8.3.4. Spectral FittingΒΆ

To infer relevant physical parameters from observed X-ray spectra, physical models are needed. The models need to calculate the expected X-ray spectrum based on physical parameters, like the electron temperature, emission measure and density distributions, ion and elemental abundances, mass motions, and the nature of the ambient radiation field. Unfortunately, the physical models cannot be compared directly to the measured spectra, because the instruments used to obtain the spectra change the spectrum for example by adding background components (instrument noise), change the continuum shape due to the sensitivity of the mirror (effective area), and blur spectral lines due to the instruments spectral resolution.

To take these instrumental components into account, the usual procedure is to apply a forward modelling technique by convolving theoretical model spectra with the instrumental response and to vary the model parameters in order to optimize the fit of the model to the observational data. A common approach is to consider first a simplified plasma model for the X-ray source, neglecting much of the complexity of the temperature and density structure and of the effects of opacity, and to synthesize such models into successively more sophisticated approximations of the source model.

Processing Flow Diagram for Spectral Modelling of optically thin plasmas (from Mewe 1992).

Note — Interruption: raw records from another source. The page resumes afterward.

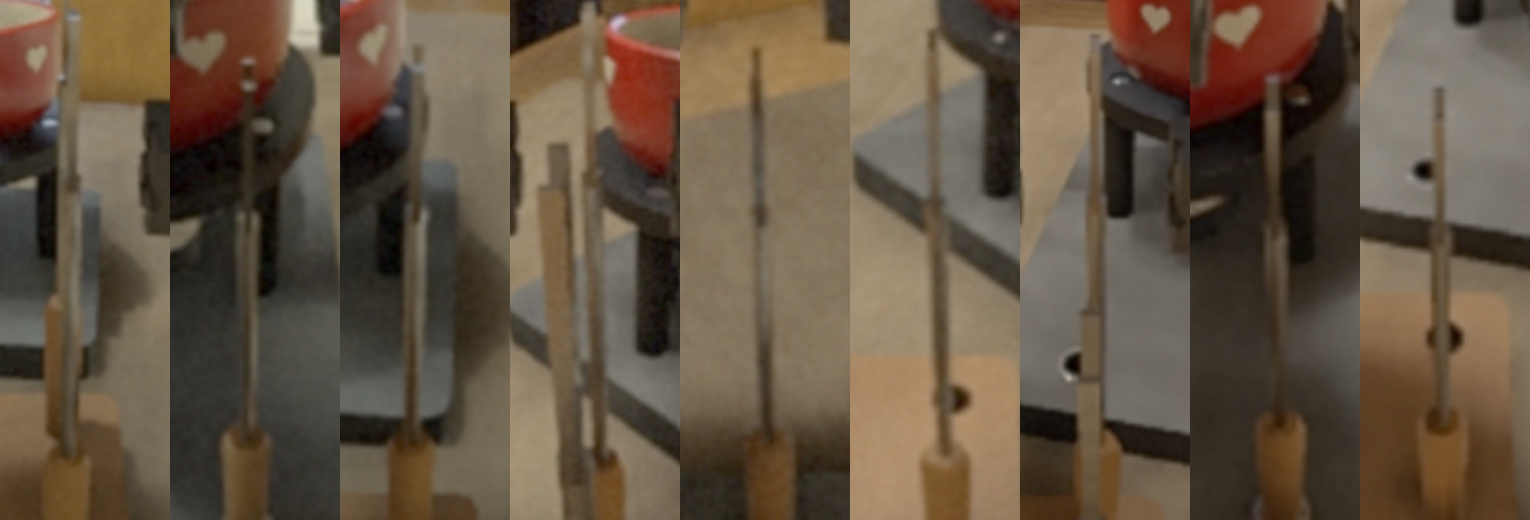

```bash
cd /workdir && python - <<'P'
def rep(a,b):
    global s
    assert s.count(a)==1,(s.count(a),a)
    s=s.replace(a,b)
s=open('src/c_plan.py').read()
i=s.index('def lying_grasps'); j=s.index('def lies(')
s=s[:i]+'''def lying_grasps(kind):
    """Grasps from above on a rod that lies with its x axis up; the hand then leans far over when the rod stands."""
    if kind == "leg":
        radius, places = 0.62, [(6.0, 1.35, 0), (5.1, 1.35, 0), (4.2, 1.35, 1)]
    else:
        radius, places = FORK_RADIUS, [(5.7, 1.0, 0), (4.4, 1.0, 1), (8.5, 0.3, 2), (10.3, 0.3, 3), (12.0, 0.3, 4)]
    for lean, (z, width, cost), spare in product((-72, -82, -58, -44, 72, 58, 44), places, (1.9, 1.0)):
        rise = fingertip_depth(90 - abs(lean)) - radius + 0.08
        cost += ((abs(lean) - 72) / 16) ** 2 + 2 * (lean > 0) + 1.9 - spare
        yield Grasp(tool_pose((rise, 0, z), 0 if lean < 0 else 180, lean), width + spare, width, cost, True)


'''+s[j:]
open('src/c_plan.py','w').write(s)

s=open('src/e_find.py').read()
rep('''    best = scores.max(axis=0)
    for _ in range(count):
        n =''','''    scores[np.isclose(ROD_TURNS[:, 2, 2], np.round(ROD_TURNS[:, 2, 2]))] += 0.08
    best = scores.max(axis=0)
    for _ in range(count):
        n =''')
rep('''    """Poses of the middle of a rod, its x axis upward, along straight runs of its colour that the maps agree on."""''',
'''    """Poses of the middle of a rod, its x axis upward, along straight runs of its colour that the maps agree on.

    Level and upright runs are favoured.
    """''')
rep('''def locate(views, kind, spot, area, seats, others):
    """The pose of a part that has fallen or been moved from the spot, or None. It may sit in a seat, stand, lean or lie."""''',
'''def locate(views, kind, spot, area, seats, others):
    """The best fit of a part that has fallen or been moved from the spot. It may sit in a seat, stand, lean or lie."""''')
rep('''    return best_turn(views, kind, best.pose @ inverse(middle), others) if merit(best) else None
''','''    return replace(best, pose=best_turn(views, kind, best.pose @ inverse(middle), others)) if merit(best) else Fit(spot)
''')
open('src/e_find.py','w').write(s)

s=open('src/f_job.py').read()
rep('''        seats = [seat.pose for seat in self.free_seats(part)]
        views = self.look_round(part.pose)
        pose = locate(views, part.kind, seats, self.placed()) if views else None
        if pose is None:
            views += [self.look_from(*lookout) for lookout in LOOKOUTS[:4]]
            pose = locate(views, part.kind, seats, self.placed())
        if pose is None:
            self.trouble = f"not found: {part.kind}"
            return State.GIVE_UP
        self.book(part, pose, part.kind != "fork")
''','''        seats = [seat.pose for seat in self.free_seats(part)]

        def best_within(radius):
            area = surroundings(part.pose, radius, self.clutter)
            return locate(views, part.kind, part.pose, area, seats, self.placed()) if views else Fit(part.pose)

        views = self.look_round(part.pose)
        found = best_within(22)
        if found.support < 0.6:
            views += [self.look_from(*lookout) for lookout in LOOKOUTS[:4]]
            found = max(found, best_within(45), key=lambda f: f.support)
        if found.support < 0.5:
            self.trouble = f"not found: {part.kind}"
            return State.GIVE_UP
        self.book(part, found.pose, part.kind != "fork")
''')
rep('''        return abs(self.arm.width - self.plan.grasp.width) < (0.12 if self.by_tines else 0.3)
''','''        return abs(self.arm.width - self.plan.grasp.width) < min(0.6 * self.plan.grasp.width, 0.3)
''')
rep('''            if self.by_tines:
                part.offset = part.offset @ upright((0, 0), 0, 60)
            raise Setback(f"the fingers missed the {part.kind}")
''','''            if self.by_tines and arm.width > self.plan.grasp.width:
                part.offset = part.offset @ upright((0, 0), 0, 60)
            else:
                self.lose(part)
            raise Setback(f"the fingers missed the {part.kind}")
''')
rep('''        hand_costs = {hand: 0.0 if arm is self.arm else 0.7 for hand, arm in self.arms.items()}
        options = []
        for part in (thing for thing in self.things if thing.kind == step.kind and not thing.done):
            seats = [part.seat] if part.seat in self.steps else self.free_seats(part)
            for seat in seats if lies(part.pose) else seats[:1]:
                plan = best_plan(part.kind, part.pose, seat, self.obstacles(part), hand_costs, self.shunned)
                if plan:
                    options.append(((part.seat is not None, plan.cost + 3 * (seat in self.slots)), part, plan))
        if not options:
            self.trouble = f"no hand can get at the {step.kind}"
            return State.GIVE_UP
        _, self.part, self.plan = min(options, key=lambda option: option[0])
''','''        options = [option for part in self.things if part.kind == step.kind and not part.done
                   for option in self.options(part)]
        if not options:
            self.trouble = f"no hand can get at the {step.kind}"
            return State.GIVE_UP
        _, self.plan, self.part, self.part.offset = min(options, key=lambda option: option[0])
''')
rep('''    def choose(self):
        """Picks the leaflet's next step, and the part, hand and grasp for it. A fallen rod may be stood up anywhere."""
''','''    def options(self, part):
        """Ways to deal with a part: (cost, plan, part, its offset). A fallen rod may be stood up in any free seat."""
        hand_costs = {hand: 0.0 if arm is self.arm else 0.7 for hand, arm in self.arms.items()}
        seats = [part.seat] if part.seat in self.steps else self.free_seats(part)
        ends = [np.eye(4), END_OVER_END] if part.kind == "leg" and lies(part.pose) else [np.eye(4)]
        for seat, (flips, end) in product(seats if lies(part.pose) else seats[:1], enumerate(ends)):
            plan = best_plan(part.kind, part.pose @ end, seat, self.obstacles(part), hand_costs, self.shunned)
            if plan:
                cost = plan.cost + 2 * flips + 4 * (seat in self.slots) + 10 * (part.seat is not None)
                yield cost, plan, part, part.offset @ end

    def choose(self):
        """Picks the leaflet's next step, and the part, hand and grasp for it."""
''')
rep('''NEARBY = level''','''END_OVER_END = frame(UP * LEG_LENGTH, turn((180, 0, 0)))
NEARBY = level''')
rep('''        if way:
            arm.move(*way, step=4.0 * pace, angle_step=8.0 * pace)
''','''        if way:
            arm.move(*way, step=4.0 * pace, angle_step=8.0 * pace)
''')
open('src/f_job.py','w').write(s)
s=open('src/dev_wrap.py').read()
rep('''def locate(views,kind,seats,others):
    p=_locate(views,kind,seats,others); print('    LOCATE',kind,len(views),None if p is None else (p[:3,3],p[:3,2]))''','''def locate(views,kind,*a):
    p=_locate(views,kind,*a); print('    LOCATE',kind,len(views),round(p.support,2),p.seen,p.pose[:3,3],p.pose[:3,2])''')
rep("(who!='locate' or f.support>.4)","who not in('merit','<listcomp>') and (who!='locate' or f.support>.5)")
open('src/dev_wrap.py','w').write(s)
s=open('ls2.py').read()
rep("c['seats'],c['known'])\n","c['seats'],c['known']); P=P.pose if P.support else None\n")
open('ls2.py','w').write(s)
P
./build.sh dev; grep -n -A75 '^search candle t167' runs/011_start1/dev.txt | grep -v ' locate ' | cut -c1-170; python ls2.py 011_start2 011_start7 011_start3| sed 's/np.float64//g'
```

In Figure 1 we give in a processing flow diagram schematically the process of spectral modelling for the case of optically thin coronal plasmas. The synthetic spectra program is fed with input parameters from the spectral model (atomic data for ionization and line and continuum excitation), the instrumental model, and from the assumed plasma model for the source. The synthetic spectra code generates spectra which can be compared to the observations and tested by means of statistical fitting procedures.